Junto às lembranças do que vivenciou na lida com a doença, entretanto, ficaram também os ensinamentos além da ciência. “A principal lição é que a humanidade como um todo precisa repensar seus hábitos, costumes e valores, acima de tudo. Muita coisa que a gente achava essencial deixou de ser. Isso obriga você a repensar todos esses processos, buscar uma simplicidade pra vida e entender do que realmente precisa”, finaliza. 

A enfermeira Manuela Martin, 32, que atua há oito anos na profissão, entendeu que precisava ainda mais da família, da praia, de ver filmes, de “conversar besteira” na casa da irmã e de assistir ao futebol de domingo com o pai. Durante os meses mais intensos imersa no combate à Covid-19 em Fortaleza, Manuela chegou a trabalhar por 27 dias seguidos, na tentativa de driblar um dos sentimentos mais fortes que experimentou: a solidão. 

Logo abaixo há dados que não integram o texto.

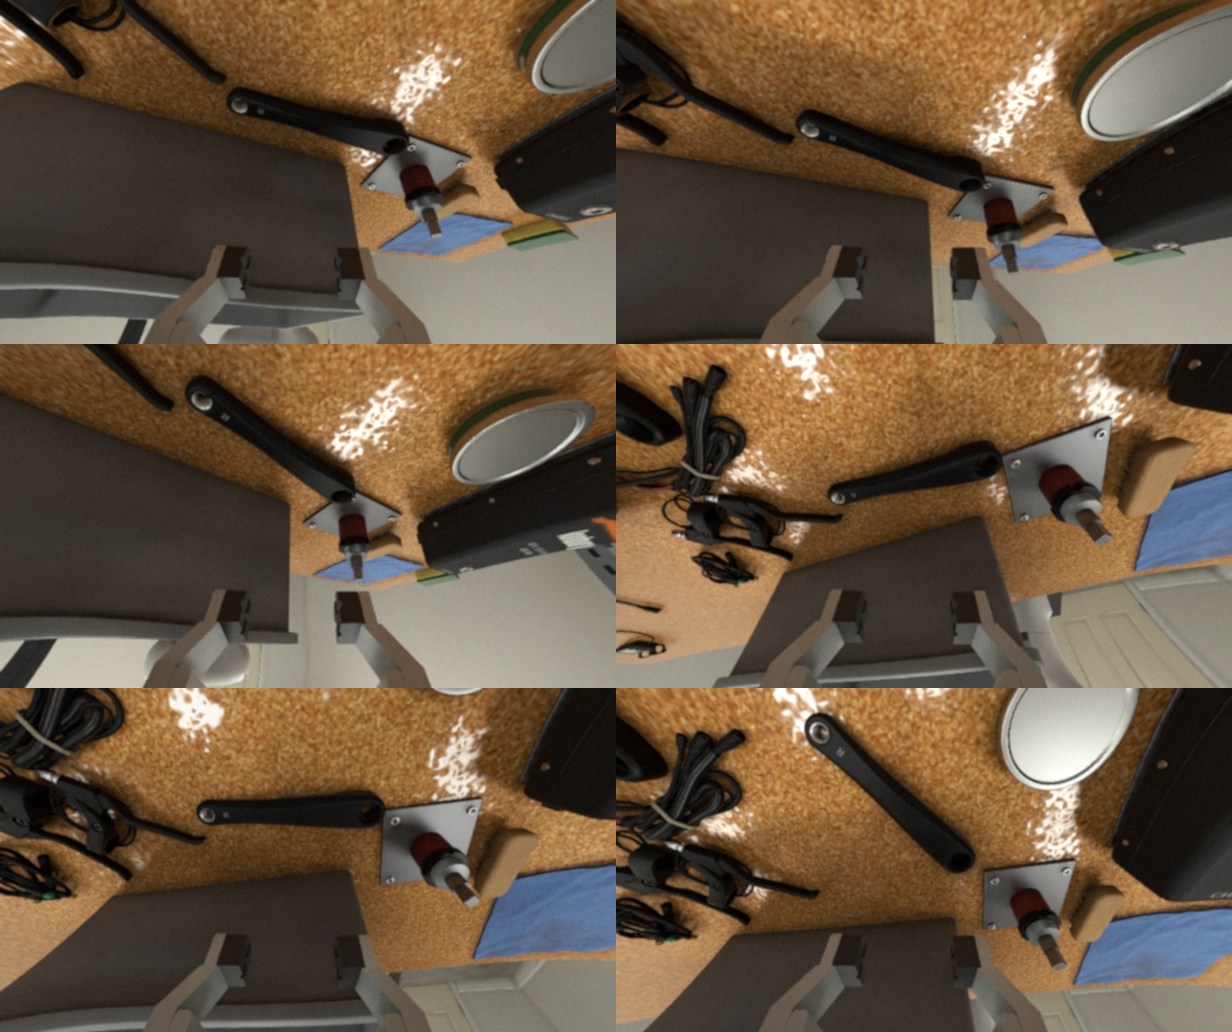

“Fiquei três meses sem ver meus pais e minha sobrinha pequena, e doeu muito. Teve o dia das mães, fiz aniversário em maio e passei sozinha em casa. Recebi bolo, cesta de café da manhã, e assim as pessoas ficaram presentes. Maio, além de ter sido o pico da pandemia, foi o pior período pra mim. Eu chorava muitas vezes quando chegava do plantão, então preferia ficar trabalhando direto. Não queria ficar refletindo sozinha quanto tempo levaria pra ver minha família de novo”, relembra. 

Legenda: Manuela Martin, enfermeira do Hospital Geral de Fortaleza (HGF)
Foto: Arquivo pessoal

Experiência 

Além do impacto pessoal, Manuela reconhece que, quando a pandemia acabar, sairá uma profissional melhor. “Querendo ou não, essa crise abriu portas. Pessoas sem experiência puderam começar a trabalhar. Eu tinha experiência, mas consegui entrar numa rede hospitalar grande devido à pandemia. Foi uma coisa muito cruel, não tem lado bom, mas foi preciso isso pra capacitar profissionais, dar oportunidade de crescimento”, reconhece, afirmando, ainda, que a união entre os colegas será outra herança do caos vivenciado. 

“Os próprios colegas tinham preconceito com quem atuava na ala Covid. Ficamos cada vez mais isolados e acuados no próprio local de trabalho, mas muito mais unidos. Só quem vivencia isso sabe o que é. E como dizem: ‘quem estava com você nas trincheiras importa mais do que a própria guerra’. Isso fez toda a diferença pra ninguém cair”.